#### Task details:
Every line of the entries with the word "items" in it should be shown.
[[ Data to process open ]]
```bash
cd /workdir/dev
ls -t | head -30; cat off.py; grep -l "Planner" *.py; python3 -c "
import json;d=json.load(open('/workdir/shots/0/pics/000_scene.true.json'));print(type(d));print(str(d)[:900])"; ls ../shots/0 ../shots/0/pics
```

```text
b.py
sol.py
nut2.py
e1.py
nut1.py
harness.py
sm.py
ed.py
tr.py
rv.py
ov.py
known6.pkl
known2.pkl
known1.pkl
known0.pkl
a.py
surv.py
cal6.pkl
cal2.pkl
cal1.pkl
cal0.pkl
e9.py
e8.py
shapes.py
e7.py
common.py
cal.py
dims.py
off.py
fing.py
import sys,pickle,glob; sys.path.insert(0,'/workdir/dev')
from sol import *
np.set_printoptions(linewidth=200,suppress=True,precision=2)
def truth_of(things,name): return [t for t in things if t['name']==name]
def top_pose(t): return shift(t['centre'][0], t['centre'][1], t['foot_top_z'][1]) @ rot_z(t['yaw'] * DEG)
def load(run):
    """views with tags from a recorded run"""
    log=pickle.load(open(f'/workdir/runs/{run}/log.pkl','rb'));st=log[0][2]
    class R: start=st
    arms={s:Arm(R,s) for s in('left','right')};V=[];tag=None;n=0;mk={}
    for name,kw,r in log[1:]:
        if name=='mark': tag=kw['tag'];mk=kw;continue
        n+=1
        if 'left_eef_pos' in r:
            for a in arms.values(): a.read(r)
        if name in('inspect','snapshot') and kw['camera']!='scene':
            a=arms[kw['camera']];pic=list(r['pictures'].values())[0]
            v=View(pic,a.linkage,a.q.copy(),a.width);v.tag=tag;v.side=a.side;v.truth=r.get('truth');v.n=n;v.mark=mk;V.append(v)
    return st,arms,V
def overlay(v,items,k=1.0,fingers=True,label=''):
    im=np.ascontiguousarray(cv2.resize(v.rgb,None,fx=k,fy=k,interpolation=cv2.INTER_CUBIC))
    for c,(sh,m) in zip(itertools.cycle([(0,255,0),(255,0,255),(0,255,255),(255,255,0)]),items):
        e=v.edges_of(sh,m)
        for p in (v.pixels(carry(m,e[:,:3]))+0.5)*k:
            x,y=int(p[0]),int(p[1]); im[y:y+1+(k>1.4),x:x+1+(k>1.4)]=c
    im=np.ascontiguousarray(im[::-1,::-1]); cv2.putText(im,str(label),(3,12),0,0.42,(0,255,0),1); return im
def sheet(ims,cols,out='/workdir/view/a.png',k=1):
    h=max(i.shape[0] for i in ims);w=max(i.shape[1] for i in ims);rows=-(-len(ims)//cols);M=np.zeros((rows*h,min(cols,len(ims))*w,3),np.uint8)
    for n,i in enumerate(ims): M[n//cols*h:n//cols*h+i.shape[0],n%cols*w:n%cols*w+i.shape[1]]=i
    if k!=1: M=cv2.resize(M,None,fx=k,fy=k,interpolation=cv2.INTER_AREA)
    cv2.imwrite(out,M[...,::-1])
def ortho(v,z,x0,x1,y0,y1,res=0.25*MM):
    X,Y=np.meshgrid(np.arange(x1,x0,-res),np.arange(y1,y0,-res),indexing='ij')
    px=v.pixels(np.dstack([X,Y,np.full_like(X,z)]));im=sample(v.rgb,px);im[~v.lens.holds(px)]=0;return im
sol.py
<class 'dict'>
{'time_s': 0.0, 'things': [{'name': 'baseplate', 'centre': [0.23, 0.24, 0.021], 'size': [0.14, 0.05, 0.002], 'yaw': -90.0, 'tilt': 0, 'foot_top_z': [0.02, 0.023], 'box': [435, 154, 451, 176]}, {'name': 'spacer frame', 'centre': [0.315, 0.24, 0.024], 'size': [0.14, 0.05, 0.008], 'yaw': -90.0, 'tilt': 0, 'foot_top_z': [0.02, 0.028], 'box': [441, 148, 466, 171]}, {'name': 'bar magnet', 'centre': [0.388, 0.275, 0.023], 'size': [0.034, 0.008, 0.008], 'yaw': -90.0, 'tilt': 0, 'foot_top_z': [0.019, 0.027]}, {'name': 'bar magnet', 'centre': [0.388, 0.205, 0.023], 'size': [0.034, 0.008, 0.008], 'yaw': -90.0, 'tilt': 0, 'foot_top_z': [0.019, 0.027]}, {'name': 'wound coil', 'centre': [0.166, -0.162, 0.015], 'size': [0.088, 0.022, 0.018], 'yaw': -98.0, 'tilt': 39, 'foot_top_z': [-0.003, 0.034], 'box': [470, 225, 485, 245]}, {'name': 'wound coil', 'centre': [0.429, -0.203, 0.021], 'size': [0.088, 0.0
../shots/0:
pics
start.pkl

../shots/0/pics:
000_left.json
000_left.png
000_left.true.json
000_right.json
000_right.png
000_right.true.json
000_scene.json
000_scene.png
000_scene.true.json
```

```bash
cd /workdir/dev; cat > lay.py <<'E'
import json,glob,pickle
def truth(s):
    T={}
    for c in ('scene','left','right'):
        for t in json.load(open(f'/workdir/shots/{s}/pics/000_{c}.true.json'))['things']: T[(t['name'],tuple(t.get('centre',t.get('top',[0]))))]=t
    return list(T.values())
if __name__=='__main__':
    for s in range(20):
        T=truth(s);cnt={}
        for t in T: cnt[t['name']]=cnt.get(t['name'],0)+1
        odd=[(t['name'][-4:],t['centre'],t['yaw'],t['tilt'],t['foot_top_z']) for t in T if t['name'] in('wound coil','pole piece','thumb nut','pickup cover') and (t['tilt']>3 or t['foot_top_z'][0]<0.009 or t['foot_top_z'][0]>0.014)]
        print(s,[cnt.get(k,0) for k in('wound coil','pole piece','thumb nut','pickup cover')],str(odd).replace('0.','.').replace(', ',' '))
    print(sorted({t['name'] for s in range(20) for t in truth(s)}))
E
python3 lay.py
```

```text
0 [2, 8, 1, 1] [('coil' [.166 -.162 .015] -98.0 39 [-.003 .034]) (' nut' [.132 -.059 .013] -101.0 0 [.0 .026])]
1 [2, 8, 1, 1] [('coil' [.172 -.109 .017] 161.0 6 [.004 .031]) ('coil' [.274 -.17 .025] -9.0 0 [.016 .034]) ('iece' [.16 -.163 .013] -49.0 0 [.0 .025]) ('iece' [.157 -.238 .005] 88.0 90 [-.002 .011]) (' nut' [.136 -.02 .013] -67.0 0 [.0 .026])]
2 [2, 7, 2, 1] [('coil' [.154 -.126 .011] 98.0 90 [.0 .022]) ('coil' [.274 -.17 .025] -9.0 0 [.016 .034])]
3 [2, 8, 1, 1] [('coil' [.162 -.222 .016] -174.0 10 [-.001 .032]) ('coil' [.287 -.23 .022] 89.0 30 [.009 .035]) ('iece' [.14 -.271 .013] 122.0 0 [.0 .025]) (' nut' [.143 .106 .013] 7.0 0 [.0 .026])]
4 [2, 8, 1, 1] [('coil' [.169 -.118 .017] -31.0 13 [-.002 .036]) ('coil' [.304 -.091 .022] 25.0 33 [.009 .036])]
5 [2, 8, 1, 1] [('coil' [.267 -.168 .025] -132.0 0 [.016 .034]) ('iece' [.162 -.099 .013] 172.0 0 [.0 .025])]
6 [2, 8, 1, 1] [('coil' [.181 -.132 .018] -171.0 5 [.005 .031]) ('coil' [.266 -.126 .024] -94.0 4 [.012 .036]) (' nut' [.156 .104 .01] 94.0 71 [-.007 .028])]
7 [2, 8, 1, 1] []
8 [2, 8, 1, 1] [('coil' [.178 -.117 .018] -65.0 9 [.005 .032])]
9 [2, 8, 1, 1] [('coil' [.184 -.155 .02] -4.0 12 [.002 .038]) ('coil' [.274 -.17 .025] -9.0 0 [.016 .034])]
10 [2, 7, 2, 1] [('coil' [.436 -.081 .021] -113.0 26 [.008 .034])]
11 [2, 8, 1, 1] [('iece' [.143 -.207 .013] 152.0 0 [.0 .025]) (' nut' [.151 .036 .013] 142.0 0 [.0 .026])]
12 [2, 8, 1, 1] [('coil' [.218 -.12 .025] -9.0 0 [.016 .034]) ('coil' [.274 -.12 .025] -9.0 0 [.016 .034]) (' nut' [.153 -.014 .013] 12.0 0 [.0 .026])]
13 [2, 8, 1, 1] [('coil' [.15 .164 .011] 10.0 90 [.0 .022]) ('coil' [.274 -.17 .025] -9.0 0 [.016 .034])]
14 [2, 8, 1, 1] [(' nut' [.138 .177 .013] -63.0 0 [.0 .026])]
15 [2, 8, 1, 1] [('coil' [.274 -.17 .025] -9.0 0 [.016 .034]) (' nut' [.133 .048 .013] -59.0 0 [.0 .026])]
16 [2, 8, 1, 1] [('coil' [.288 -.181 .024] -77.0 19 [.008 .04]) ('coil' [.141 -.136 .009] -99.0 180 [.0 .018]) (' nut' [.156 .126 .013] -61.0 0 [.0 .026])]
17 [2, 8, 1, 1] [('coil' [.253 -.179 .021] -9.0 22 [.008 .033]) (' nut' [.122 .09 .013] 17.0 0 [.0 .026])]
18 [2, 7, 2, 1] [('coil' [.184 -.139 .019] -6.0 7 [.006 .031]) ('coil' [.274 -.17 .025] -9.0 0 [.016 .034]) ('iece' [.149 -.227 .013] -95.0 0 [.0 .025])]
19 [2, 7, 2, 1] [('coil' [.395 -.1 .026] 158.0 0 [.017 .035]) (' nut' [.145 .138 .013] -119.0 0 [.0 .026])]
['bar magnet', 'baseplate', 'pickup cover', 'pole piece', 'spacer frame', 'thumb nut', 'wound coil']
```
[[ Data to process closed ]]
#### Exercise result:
def overlay(v,items,k=1.0,fingers=True,label=''):
    for c,(sh,m) in zip(itertools.cycle([(0,255,0),(255,0,255),(0,255,255),(255,255,0)]),items):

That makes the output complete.